Last night I was able to swing by the Wosk Centre for Dialogue to see Prof. Bruce Alexander receive the Nora and Ted Sterling Prize in support of Controversy (A prize established at Simon Fraser University to honor work which challenges complacency and that provokes controversy).
Prof. Alexander spoke of his personal history and research into addiction, but during the speech one factoid really stuck out.
He pointed out that the war on drugs has been going on much longer than I suspected. Indeed, in 1922 the government of the day apparently introduced whipping and deportation as a punishment for addiction and drug use. This is a level of shaming and deterrence the current government could only dream of implementing.

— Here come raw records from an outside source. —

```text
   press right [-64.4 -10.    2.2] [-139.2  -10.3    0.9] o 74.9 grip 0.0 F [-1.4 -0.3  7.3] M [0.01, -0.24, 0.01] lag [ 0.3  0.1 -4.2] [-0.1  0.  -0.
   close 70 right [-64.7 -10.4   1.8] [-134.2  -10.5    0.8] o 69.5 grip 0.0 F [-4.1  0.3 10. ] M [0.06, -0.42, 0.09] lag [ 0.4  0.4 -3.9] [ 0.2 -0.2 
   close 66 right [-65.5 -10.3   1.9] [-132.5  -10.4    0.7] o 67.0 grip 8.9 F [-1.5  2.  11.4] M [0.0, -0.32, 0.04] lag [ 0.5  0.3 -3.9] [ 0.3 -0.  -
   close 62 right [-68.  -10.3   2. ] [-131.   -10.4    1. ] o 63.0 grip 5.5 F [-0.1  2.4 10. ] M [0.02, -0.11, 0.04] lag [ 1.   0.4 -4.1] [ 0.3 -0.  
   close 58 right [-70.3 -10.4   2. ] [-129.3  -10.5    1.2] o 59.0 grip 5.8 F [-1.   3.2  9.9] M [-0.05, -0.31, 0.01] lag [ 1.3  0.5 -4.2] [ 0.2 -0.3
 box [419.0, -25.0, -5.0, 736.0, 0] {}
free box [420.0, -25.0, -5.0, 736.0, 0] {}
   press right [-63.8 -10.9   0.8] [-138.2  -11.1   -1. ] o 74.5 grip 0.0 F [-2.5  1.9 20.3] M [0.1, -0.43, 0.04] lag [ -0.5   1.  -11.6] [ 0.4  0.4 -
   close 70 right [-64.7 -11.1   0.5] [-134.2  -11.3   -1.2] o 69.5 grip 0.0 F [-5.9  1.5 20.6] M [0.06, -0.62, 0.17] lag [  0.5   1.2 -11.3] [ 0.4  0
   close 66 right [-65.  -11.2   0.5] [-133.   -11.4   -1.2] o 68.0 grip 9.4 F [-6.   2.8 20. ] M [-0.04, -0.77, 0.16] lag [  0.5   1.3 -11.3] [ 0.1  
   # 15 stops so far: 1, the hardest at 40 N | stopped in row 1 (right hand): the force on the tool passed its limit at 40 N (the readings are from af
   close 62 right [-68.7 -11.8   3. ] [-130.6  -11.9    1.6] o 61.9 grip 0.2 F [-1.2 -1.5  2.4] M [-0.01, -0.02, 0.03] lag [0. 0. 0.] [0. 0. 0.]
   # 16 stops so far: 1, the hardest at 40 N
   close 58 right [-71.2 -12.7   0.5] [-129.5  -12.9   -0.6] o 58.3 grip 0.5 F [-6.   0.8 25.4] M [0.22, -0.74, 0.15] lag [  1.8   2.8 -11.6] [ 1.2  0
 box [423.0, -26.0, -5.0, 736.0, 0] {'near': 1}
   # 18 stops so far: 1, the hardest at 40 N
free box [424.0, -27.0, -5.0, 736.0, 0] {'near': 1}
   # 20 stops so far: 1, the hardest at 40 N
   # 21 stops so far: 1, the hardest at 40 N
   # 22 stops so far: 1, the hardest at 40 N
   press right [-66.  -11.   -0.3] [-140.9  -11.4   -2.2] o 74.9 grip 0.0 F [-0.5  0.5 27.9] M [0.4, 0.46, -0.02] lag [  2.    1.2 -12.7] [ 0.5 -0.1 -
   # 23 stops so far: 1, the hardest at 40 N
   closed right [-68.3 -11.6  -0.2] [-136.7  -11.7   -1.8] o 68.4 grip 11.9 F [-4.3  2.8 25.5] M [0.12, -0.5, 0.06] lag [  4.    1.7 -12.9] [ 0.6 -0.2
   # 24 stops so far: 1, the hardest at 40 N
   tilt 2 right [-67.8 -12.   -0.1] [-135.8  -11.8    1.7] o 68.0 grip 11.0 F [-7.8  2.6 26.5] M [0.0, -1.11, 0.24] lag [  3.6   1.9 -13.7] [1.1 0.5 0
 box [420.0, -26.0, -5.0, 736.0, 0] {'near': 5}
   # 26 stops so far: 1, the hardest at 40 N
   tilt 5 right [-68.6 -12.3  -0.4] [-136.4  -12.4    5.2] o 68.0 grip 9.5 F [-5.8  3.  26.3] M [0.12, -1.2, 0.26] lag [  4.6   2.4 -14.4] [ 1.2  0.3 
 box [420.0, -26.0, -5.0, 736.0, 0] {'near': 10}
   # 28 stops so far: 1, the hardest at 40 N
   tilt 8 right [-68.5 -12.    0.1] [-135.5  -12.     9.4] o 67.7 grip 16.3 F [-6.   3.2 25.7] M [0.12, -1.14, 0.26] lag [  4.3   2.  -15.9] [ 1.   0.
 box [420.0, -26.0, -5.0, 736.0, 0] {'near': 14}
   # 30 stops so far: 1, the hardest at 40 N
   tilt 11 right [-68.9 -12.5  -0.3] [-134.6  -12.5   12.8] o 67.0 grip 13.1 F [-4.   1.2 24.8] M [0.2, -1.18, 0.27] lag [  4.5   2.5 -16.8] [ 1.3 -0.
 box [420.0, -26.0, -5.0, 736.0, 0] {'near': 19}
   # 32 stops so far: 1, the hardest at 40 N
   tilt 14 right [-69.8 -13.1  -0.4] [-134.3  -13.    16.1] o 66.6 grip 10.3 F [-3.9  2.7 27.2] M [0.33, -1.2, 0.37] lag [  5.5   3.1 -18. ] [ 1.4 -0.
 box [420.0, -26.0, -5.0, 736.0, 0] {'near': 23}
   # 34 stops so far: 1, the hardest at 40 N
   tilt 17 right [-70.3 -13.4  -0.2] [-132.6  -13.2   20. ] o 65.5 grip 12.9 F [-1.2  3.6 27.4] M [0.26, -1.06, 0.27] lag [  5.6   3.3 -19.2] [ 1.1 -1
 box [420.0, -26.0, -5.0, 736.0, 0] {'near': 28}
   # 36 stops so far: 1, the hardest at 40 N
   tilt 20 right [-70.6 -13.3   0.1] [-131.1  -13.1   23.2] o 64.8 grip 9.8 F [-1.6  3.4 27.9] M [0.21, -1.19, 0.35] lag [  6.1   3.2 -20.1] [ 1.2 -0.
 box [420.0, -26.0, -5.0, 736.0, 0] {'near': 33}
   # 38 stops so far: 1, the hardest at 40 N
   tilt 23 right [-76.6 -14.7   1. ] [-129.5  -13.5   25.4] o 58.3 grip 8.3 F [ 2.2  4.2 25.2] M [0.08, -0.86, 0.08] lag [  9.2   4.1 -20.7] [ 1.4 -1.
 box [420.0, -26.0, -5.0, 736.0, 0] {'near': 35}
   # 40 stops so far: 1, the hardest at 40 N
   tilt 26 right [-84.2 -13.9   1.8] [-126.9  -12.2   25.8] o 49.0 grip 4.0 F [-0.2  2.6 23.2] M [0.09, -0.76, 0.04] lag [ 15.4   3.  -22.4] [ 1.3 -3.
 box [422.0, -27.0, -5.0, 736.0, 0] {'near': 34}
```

Did it have any impact on drug use? Of course not.
If whipping didn’t work, how is a “just say no” combined with stiffer criminal penalties going to have an impact? The creation of mandatory minimum sentences in the 1970s’ had no impact on drug use… how will this differ?
So why does the current government believe it’s new “tough on drugs” approach will yield better results? Because the new conservative drug policy isn’t about achieving results, it is about looking tough. Sadly, as it drives drug users and addicts further underground it will likely push them further out of reach of health and social workers, making the problem worse, not better.
Sigh…
The war on drugs is stunned and befitting of an old fashioned regressive government…just like the one in power.
The anally retentive ideal of these reigning idiots has forced me to conclude that the only viable solution is to smoke more pot, and to stop watching bad news,quit reading the silly for profit press and to think about moving to another country…like Holland.
The war on drugs is stunned and befitting of an old fashioned regressive government…just like the one in power. The anally retentive ideal of these reigning idiots has forced me to conclude that the only viable solution is to smoke more pot, and to stop watching bad news,quit reading the silly for profit press and to think about moving to another country…like Holland.
The old war on drugs will never end. Even if someday drugs will be legalized, people will always abuse them, and the government will feel responsible for the big number of those who end up in a drug rehab clinics. If it won’t be legalized, they will have to fight with all the drug dealers that will never disappear. If one is caught, takes its place.http://www.articleoutpost.com/Article/Are-You-F…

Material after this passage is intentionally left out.